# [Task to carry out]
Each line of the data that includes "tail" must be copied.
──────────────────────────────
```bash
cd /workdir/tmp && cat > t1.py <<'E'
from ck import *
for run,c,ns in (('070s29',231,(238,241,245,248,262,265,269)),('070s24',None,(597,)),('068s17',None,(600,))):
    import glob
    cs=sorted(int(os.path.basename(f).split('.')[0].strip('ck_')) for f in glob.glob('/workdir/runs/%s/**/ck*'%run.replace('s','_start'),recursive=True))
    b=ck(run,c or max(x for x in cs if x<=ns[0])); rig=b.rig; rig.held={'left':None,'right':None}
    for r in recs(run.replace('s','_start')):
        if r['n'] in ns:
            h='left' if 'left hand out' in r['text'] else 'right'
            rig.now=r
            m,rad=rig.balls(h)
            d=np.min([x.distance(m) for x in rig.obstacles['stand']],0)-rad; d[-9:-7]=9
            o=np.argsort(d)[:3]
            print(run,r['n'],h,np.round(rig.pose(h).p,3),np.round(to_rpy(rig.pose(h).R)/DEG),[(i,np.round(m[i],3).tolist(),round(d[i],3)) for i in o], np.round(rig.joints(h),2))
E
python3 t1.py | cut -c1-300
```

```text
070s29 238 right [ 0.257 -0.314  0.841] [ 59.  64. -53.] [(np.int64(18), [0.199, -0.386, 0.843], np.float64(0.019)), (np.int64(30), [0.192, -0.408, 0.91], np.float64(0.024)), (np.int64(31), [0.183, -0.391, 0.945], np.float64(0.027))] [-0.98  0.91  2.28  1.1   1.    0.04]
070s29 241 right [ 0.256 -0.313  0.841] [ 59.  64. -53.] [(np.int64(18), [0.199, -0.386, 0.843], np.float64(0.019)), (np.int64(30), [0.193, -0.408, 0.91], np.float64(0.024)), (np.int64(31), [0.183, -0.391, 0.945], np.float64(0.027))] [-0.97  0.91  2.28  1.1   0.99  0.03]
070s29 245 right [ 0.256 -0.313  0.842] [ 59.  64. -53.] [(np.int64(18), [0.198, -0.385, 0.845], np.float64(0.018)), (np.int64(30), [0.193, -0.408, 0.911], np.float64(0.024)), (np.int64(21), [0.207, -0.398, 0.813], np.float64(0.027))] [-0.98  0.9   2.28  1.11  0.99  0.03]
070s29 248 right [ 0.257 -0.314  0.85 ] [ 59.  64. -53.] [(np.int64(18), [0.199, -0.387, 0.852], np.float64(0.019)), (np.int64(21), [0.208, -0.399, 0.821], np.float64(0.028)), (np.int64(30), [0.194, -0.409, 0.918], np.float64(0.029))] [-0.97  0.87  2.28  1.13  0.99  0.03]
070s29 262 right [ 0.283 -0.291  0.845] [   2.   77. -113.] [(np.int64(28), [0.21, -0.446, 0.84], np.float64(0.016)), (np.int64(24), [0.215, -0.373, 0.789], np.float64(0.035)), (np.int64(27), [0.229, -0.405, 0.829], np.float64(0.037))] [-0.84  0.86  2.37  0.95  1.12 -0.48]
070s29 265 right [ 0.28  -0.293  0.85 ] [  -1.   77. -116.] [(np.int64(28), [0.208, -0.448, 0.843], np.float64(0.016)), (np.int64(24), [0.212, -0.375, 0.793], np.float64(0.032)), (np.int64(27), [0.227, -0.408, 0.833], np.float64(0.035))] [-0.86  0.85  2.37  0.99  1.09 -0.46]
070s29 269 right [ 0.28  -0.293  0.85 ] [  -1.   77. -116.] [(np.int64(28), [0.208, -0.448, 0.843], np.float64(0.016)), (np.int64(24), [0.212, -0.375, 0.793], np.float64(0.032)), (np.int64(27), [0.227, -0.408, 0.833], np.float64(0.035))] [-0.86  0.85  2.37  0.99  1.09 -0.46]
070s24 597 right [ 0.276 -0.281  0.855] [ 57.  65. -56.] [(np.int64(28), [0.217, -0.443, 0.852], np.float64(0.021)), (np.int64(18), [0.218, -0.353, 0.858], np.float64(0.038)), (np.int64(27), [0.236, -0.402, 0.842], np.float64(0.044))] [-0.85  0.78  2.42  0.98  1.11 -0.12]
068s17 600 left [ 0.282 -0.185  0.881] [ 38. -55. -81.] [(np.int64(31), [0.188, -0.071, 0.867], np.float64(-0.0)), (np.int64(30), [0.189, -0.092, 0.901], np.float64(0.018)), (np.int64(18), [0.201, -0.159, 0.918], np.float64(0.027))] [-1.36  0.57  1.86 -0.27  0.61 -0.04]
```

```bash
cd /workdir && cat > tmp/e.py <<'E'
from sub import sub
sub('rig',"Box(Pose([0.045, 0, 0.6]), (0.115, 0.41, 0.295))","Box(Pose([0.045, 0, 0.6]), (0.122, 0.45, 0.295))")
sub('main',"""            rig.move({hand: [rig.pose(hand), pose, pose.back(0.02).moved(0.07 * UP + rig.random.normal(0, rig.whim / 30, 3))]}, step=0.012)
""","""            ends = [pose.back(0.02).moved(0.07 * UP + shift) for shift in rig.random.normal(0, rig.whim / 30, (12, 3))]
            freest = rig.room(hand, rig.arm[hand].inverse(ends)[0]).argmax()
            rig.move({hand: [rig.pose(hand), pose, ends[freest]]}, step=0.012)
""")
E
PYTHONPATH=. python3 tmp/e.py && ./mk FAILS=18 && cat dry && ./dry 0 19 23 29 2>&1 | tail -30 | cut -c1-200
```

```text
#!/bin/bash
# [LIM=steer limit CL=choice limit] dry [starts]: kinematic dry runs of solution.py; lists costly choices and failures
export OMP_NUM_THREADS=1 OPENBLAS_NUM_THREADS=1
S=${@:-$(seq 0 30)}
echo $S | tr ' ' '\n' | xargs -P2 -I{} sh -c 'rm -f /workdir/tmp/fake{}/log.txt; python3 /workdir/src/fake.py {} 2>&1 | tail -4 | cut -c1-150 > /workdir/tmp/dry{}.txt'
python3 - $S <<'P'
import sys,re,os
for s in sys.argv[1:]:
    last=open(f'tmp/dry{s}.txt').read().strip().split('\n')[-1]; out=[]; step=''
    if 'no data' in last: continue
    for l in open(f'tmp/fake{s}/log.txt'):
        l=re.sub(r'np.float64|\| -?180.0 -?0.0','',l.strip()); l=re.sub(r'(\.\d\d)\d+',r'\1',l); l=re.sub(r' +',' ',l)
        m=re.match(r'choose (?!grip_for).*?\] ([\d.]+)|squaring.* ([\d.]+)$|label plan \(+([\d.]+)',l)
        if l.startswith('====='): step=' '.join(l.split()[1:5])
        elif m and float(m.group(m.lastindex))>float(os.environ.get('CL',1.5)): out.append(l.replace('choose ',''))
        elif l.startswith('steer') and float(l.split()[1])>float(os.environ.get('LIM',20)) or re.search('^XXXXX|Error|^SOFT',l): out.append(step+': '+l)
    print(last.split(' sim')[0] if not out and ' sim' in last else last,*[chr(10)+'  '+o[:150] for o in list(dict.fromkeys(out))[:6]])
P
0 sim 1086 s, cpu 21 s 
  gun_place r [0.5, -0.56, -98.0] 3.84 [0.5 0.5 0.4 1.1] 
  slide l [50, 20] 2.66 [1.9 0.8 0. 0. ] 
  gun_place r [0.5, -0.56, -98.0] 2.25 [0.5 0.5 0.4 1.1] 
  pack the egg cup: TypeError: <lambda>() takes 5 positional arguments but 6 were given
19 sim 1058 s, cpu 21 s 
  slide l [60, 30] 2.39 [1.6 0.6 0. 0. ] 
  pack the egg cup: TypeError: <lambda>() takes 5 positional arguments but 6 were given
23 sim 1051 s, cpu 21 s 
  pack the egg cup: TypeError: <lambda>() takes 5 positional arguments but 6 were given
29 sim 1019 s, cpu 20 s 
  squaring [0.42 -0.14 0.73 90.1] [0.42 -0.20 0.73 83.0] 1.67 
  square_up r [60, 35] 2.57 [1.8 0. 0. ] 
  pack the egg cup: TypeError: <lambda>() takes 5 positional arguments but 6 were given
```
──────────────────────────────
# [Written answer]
PYTHONPATH=. python3 tmp/e.py && ./mk FAILS=18 && cat dry && ./dry 0 19 23 29 2>&1 | tail -30 | cut -c1-200
echo $S | tr ' ' '\n' | xargs -P2 -I{} sh -c 'rm -f /workdir/tmp/fake{}/log.txt; python3 /workdir/src/fake.py {} 2>&1 | tail -4 | cut -c1-150 > /workdir/tmp/dry{}.txt'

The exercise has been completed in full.